There’s a little movie of long ago that springs into our minds when we hear a song or smell something familiar. We all have these stories that bang around in our chests, waiting to be tapped with the right reminder. Every event in our lives is recorded in the proverbial black box. Once retold to another, it sparks a memory in the listener whose own story then flutters against his ribs. Look at Humans of New York, or listen to the recordings at StoryCorps. It doesn’t take long to feel blessed to hear the narrative people share. To feel honored to be witness to their stories. To feel connected.

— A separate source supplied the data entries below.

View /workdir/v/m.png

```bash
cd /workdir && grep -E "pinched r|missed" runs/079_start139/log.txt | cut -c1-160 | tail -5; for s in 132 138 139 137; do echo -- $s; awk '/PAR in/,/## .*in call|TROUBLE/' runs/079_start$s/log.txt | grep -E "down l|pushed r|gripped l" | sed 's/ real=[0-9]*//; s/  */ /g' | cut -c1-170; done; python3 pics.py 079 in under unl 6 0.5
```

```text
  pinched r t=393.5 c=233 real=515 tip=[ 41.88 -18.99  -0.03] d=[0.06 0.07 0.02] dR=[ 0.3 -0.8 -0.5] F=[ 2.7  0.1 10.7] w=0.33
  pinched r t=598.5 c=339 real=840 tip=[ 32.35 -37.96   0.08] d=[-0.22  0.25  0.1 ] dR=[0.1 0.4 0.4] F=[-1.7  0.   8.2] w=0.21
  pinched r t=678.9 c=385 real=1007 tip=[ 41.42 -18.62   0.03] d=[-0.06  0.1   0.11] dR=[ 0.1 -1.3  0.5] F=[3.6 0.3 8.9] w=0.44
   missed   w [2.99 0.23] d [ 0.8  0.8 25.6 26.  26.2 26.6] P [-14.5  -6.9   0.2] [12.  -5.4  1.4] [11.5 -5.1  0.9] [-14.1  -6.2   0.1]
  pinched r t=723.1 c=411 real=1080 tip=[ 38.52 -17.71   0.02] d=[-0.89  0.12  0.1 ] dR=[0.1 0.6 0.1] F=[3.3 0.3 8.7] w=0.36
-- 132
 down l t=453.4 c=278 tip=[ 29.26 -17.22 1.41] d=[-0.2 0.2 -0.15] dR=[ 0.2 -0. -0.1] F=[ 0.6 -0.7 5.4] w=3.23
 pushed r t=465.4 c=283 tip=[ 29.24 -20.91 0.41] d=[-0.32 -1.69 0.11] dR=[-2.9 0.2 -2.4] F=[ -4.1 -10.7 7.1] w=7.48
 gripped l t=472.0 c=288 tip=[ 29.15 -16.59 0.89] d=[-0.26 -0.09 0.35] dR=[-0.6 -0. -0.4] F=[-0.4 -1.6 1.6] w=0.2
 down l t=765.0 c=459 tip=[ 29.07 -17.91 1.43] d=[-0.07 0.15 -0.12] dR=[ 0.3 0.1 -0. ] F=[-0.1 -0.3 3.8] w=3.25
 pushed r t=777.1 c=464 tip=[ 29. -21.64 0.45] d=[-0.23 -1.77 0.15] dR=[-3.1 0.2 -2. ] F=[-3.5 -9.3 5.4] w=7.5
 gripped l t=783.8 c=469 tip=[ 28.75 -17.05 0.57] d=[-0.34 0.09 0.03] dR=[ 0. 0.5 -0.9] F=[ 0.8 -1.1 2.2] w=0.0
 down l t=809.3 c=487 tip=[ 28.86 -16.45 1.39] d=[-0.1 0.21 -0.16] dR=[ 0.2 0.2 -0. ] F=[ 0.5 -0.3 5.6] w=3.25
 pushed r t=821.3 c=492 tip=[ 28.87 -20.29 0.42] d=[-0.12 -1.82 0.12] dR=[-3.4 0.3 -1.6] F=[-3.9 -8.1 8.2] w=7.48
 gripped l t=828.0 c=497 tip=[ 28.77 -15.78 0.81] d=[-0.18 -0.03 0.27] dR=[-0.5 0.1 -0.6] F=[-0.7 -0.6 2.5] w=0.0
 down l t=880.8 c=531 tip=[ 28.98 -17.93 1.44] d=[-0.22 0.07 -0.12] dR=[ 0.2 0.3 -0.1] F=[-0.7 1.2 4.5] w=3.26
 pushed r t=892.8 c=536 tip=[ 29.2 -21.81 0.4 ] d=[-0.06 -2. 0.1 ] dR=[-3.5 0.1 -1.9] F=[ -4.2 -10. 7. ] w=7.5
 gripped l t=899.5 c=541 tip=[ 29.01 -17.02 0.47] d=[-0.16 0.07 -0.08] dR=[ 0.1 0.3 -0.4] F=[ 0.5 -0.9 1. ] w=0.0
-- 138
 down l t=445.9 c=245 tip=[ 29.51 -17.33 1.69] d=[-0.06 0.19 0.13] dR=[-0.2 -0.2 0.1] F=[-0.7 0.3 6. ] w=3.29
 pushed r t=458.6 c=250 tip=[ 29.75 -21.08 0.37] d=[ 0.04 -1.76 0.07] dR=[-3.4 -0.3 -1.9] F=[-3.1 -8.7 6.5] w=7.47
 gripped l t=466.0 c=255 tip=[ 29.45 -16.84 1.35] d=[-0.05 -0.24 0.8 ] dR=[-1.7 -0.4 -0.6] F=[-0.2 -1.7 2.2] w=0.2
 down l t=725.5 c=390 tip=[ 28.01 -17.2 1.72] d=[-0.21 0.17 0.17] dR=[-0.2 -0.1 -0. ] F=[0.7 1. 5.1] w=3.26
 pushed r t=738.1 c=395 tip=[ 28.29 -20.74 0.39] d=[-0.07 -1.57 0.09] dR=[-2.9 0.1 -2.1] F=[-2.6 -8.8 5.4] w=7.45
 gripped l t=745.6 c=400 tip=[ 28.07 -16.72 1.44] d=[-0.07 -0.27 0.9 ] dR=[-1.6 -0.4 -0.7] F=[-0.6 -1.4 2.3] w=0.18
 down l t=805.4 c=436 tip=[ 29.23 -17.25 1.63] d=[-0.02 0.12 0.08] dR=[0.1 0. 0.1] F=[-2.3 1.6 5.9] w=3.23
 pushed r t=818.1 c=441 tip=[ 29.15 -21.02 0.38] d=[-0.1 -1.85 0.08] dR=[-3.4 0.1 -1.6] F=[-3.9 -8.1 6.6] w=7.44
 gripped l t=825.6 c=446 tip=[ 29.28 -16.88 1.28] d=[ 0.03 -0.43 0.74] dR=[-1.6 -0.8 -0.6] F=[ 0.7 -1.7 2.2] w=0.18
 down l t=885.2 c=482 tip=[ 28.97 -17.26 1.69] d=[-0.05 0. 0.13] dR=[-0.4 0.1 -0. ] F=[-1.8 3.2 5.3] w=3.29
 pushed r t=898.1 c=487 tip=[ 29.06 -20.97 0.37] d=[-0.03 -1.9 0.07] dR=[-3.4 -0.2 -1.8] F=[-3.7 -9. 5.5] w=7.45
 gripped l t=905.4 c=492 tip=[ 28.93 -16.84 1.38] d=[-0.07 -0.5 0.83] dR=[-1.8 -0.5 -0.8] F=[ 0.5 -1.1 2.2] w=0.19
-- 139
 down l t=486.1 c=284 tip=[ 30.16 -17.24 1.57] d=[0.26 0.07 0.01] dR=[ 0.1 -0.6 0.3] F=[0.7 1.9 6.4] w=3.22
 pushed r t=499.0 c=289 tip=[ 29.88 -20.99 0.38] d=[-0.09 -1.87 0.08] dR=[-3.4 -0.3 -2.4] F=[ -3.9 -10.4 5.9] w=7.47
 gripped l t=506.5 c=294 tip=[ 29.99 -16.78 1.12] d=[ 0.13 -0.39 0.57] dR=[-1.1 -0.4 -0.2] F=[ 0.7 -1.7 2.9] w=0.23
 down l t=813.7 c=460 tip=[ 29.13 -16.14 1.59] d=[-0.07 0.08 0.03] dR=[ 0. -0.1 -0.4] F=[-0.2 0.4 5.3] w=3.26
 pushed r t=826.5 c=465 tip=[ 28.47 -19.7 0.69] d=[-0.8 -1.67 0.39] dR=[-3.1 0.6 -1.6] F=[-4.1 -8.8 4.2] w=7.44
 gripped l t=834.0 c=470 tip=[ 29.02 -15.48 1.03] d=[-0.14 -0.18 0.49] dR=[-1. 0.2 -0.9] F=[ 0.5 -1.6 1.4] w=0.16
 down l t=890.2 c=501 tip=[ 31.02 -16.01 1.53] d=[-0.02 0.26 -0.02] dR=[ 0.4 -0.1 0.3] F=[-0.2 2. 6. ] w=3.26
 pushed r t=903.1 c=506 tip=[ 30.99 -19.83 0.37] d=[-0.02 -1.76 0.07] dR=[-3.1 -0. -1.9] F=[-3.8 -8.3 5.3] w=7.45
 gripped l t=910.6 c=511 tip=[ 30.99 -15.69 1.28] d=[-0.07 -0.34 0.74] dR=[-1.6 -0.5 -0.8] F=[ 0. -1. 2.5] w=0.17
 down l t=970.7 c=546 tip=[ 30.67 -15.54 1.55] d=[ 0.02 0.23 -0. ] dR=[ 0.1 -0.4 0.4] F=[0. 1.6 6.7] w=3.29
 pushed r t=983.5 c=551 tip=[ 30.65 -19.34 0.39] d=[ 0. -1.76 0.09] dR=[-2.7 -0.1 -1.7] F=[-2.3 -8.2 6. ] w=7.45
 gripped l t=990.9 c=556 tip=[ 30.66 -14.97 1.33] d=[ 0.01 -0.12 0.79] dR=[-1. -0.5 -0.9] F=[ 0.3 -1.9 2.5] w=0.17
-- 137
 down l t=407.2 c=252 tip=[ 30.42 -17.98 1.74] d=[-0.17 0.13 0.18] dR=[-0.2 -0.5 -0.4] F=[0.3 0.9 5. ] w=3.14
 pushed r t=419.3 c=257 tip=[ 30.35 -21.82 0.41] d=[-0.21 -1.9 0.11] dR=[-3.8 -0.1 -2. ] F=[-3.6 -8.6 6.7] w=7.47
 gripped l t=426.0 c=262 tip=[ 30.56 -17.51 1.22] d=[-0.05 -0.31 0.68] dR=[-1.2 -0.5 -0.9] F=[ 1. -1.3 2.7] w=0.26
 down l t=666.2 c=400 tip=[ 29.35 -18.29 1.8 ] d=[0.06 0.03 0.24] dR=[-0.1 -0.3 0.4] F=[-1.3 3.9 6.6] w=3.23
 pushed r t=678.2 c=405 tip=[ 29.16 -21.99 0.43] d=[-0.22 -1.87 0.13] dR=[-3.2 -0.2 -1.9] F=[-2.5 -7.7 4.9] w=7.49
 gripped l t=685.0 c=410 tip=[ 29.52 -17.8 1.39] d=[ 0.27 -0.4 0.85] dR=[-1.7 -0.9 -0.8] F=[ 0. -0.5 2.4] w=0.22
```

Recently, I found myself in a Facebook crossfire between strangers linked through a mutual friend. The strangers were from different states, different times of the friend’s life, and on opposing sides of the political battlefield. Seventy-five comments later, the conversation jumped to another thread like wildfire leaping a fence. The ammunition built as more strangers united by the single friend took sides. Useless clichés and commonplace platitudes were thrown back and forth. Each side barely listened to the others’ shibboleth.

We have to have these debates. Our evolution depends on it, and the vitriol is part of the passion. But rhetoric aside, beneath the politics and other dividing lines, don’t we all have the fluttering wings of stories yearning to release? Beyond the hierarchy of supervisors and employees, doesn’t the whiff of Thanksgiving dinner or the bridge of a song recall some elemental, specific, human experience that we each once had? And aren’t they all, despite the nuanced differences, essentially the same? Love. Sadness. Awe.

Our humanity is not expressed in politics, but in the narratives of our lives. Humans have shared them with one another since time began. Songs and storytelling have existed in wealth and desperation, from the beginning of history to the present day, in every corner of the globe. The common ground of our shared human experiences is the thread that stitches us together, despite our egos, our dogmas, our fears.

If there’s any hope for humanity—not the species, but the spirit—it is here: in the tales of first loves; in the songs that lift our spirits; in the emotions we all know. And in the stories we share.